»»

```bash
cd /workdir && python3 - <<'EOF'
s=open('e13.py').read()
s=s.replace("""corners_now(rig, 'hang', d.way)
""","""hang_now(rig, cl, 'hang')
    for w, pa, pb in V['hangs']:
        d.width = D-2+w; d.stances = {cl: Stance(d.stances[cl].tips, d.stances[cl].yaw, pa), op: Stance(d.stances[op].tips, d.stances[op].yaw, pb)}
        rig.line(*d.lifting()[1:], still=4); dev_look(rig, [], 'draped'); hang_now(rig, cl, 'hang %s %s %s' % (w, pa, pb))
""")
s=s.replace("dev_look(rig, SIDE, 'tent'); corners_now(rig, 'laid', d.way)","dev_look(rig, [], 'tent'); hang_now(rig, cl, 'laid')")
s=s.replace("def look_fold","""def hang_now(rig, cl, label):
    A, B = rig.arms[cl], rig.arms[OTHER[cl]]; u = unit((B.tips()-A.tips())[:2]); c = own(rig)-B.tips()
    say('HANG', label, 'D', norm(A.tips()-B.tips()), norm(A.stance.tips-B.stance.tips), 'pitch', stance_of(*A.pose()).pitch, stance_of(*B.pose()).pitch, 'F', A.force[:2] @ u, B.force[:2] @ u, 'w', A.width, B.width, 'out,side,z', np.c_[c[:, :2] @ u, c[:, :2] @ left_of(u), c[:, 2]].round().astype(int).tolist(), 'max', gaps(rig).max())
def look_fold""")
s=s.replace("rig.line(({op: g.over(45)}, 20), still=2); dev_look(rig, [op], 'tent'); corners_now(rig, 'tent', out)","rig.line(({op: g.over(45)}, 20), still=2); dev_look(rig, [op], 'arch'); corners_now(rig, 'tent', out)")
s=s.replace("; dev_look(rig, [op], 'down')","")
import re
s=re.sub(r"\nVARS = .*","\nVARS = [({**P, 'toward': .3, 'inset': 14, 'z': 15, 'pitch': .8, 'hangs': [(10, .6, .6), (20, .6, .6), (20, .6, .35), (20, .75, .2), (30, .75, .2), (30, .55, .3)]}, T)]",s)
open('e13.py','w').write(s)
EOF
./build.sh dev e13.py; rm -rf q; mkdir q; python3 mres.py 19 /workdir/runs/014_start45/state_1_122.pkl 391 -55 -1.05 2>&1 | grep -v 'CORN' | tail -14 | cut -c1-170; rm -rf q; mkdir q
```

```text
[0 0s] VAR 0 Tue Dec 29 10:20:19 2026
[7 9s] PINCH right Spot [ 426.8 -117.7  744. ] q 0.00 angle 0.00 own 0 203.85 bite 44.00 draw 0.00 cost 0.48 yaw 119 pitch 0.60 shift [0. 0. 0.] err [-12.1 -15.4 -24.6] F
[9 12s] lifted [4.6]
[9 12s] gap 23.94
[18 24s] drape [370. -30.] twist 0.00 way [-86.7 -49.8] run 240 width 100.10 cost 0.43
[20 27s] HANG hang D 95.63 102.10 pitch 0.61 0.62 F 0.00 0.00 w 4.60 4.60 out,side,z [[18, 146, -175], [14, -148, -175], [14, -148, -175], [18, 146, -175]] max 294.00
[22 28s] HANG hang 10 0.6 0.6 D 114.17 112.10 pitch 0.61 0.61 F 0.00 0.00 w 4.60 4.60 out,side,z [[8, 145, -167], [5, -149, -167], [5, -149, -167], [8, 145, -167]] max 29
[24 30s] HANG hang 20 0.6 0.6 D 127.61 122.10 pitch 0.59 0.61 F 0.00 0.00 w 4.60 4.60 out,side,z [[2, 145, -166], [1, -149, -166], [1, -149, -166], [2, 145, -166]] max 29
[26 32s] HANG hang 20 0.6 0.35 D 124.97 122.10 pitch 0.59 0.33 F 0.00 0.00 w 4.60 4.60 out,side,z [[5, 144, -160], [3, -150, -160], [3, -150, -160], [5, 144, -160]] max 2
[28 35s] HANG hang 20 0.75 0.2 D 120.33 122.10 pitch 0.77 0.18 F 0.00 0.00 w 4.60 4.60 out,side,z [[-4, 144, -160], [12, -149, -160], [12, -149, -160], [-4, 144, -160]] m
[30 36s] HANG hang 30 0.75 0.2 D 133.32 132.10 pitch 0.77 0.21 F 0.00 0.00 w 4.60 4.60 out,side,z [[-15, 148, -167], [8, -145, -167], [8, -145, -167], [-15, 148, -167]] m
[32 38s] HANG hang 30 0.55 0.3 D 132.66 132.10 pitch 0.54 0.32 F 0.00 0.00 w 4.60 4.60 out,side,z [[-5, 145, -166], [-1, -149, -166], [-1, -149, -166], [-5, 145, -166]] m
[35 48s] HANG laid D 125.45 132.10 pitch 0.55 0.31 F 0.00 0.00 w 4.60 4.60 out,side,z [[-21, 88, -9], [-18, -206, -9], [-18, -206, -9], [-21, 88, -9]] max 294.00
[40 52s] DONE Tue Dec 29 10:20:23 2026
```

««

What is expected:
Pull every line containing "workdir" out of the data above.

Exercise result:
cd /workdir && python3 - <<'EOF'
./build.sh dev e13.py; rm -rf q; mkdir q; python3 mres.py 19 /workdir/runs/014_start45/state_1_122.pkl 391 -55 -1.05 2>&1 | grep -v 'CORN' | tail -14 | cut -c1-170; rm -rf q; mkdir q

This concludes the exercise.